This Article is From Dec 10, 2010

Polio kills 206 in Republic of Congo: UNICEF

Polio kills 206 in Republic of Congo: UNICEF
Johannesburg: A rare and unusually fatal outbreak of polio in Republic of Congo has caused more than 200 deaths in the Central African nation, a UNICEF spokesman said today.

The disease usually strikes children under 5, but most of those affected have been young men between the ages of 15 and 24, said Martin Dawes, the agency's West Africa spokesman.

"Polio is an absolutely a red hot travelling virus, which will affect a lot of people if immunisation rates are not good," Dawes said. "The fact we've have this virus means there was a hole in the immunisation rates in the past."

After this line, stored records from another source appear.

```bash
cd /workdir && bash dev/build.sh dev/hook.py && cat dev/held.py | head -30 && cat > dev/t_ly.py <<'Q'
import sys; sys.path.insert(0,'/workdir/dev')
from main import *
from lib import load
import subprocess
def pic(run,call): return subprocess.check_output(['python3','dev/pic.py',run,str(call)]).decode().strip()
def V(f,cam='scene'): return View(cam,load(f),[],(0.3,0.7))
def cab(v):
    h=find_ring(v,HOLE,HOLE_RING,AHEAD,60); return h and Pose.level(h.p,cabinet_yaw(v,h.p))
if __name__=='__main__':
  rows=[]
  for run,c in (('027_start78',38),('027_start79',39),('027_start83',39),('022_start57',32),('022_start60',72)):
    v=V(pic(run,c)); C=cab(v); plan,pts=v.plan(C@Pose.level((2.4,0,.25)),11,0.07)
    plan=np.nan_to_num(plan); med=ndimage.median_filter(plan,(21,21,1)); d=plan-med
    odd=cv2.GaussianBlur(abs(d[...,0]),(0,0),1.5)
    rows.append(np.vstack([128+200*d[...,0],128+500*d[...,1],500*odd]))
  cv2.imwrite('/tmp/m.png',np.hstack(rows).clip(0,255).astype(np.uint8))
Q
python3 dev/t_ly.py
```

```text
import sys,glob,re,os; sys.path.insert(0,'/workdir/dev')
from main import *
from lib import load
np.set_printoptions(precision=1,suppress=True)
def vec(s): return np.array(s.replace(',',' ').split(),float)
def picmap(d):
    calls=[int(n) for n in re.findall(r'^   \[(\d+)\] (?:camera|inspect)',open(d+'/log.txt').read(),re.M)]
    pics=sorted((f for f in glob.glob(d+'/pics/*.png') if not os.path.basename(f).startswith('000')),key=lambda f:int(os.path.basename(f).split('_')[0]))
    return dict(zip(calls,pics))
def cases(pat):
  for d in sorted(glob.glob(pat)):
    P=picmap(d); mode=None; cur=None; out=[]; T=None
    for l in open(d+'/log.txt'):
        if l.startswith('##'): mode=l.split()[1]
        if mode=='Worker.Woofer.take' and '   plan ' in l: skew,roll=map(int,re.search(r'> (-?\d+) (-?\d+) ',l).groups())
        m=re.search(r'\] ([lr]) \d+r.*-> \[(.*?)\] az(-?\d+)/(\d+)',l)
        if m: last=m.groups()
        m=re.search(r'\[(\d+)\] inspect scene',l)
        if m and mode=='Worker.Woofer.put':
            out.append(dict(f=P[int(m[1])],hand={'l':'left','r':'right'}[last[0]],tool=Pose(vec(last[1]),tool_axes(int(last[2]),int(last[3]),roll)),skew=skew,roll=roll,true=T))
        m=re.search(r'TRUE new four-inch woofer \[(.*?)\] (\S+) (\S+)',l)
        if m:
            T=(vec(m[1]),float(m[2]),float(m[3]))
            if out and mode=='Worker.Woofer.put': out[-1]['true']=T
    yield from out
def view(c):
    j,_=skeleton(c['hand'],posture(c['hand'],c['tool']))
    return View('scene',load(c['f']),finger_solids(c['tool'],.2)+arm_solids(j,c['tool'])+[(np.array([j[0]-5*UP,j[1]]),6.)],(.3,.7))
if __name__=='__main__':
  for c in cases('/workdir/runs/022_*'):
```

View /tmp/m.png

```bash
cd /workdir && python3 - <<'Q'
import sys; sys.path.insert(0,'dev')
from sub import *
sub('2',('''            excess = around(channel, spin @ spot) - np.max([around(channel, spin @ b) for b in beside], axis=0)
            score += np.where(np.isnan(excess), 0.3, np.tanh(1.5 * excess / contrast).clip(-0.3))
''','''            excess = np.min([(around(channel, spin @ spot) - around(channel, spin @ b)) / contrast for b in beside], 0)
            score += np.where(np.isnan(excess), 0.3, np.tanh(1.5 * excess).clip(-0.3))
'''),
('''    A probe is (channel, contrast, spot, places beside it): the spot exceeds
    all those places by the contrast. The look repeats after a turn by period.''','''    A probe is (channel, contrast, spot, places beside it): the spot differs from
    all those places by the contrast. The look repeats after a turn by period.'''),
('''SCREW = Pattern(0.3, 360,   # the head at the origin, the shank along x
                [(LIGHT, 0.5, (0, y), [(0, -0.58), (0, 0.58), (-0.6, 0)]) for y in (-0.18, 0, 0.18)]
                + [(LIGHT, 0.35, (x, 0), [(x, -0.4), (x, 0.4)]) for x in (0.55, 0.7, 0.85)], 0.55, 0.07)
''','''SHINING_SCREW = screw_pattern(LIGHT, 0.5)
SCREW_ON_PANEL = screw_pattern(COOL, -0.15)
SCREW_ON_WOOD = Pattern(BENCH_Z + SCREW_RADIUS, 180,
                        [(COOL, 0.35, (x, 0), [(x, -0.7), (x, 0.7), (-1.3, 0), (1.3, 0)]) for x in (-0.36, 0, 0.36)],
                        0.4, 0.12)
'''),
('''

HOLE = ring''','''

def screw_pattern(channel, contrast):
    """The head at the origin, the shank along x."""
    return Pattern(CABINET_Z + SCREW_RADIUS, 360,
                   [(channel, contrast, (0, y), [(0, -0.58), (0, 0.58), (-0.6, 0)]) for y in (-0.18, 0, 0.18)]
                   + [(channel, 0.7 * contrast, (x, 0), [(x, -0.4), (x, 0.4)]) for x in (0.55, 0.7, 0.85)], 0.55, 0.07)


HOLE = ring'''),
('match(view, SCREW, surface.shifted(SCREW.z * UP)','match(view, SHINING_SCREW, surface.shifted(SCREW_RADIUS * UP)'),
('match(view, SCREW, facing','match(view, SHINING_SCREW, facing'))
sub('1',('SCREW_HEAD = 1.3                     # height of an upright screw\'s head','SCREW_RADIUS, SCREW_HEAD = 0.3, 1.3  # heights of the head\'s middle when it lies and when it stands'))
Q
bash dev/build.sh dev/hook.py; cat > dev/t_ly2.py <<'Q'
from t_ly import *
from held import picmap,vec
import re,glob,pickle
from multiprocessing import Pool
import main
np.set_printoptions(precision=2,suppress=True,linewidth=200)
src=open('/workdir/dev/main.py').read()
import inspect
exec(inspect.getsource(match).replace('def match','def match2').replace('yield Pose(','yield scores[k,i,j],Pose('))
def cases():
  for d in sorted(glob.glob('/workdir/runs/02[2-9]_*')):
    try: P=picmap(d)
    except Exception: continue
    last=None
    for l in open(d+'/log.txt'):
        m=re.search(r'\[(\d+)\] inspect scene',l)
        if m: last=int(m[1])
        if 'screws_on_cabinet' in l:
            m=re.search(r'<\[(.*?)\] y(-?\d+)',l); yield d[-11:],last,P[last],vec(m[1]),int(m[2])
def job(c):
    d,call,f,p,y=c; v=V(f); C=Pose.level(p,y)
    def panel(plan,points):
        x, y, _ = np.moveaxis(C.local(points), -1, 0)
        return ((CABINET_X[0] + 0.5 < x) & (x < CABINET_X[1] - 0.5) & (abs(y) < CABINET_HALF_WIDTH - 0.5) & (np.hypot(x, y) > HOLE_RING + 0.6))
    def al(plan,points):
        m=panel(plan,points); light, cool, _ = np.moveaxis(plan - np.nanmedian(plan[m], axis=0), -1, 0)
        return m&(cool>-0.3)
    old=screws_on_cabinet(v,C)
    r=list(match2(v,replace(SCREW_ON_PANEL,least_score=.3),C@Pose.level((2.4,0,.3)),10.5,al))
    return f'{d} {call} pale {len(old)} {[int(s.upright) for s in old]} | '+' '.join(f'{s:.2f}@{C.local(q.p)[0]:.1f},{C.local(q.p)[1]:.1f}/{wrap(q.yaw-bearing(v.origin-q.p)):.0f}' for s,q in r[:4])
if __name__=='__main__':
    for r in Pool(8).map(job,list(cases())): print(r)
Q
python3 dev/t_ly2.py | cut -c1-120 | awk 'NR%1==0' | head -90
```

Republic of Congo, a tiny nation often overshadowed by its much larger neighbour, Congo, was wracked by successive civil wars in the 1990s.

Up to 10 per cent of people paralysed by polio can die when their breathing muscles stop working. But Dawes said that 42 per cent of the cases in Republic of Congo had been fatal.

The vast majority of them have occurred in the oil-rich coastal port city of Pointe Noire.

The World Health Organisation, UNICEF and Rotary International said they began vaccinating some 3 million people in the Republic of Congo, Congo and nearby Angola last month. International aids groups have begun emergency immunisations in Pointe Noire and will continue them through the end of the year.

There is no cure for polio, which can only be prevented by immunisation. Polio is carried in the feces of the infected and often spread by contaminated water. The dreaded paralysing disease has been stamped out in the industrialised world but remains a threat in parts of Africa.